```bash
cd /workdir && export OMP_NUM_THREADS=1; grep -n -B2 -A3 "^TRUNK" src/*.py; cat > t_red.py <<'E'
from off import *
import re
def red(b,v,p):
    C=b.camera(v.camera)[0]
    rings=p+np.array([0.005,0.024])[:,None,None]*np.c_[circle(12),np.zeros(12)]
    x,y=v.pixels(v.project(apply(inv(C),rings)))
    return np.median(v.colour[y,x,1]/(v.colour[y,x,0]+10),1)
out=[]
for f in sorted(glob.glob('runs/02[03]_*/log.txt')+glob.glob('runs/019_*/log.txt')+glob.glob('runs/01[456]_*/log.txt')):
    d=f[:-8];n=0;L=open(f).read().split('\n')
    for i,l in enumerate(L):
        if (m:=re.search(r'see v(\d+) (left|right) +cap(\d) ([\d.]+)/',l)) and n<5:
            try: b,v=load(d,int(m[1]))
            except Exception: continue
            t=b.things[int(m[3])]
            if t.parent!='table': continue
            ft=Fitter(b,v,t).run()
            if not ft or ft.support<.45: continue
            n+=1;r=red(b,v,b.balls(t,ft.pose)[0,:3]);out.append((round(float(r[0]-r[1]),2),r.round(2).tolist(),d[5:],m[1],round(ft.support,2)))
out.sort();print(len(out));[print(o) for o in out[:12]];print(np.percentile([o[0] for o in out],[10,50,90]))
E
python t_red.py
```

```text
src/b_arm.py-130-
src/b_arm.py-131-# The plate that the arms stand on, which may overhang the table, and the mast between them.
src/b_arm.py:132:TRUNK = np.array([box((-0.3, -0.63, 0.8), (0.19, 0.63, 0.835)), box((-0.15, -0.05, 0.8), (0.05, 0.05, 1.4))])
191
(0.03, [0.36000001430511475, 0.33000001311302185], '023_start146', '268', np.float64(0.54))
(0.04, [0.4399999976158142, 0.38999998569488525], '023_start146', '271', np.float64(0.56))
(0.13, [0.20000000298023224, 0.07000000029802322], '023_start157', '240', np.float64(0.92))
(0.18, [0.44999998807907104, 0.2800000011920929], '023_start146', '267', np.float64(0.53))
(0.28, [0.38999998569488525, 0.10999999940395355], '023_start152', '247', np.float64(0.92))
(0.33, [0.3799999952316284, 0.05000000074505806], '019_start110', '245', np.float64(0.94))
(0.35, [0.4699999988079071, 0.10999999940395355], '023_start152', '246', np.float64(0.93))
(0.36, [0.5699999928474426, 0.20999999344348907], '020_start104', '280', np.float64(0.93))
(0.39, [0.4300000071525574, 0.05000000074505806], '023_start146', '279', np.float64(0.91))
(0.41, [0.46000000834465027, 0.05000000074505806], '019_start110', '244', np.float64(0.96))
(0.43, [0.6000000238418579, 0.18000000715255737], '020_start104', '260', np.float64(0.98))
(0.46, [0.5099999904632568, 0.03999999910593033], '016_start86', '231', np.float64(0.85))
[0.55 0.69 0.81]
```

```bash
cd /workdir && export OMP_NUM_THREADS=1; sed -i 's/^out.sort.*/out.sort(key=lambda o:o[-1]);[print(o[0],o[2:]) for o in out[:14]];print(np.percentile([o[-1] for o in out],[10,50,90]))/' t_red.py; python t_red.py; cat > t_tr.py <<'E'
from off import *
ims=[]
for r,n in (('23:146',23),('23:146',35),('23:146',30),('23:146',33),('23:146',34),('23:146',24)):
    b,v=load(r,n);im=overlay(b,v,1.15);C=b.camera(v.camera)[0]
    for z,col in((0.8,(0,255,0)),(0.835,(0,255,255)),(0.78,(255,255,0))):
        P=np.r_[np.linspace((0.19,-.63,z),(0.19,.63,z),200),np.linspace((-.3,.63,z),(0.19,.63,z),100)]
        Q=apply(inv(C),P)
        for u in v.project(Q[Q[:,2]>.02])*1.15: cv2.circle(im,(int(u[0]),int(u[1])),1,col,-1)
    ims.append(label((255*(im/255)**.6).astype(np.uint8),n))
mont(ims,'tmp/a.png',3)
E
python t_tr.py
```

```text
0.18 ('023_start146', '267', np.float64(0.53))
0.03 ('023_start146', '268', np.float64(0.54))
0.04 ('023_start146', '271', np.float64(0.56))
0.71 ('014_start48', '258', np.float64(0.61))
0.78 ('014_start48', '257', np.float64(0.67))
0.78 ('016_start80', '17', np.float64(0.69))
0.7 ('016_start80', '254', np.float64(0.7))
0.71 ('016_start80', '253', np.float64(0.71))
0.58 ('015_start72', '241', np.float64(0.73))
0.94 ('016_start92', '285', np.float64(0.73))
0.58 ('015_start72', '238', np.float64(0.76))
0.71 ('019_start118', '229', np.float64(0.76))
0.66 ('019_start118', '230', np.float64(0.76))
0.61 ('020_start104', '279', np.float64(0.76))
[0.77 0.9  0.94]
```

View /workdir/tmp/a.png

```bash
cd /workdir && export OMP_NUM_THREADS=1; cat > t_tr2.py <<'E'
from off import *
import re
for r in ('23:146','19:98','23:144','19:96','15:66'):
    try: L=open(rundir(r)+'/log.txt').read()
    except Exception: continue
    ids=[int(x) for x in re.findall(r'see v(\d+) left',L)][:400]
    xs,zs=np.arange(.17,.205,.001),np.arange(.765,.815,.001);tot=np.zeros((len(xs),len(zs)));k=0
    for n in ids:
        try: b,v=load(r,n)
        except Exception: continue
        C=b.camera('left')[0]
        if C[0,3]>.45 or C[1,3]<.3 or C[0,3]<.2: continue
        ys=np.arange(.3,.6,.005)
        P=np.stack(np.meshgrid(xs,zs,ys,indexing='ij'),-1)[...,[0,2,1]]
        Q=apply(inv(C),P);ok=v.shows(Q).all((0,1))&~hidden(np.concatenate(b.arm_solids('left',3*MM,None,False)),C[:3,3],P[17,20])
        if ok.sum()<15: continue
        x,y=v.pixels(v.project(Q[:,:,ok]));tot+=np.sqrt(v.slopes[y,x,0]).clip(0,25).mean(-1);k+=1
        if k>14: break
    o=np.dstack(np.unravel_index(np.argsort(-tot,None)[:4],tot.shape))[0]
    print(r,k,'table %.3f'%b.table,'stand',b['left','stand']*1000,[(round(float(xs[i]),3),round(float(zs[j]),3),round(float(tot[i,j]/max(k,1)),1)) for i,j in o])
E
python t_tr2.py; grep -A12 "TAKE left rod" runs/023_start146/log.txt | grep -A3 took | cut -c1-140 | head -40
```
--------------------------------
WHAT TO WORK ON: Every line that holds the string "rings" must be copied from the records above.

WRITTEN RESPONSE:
    rings=p+np.array([0.005,0.024])[:,None,None]*np.c_[circle(12),np.zeros(12)]
    x,y=v.pixels(v.project(apply(inv(C),rings)))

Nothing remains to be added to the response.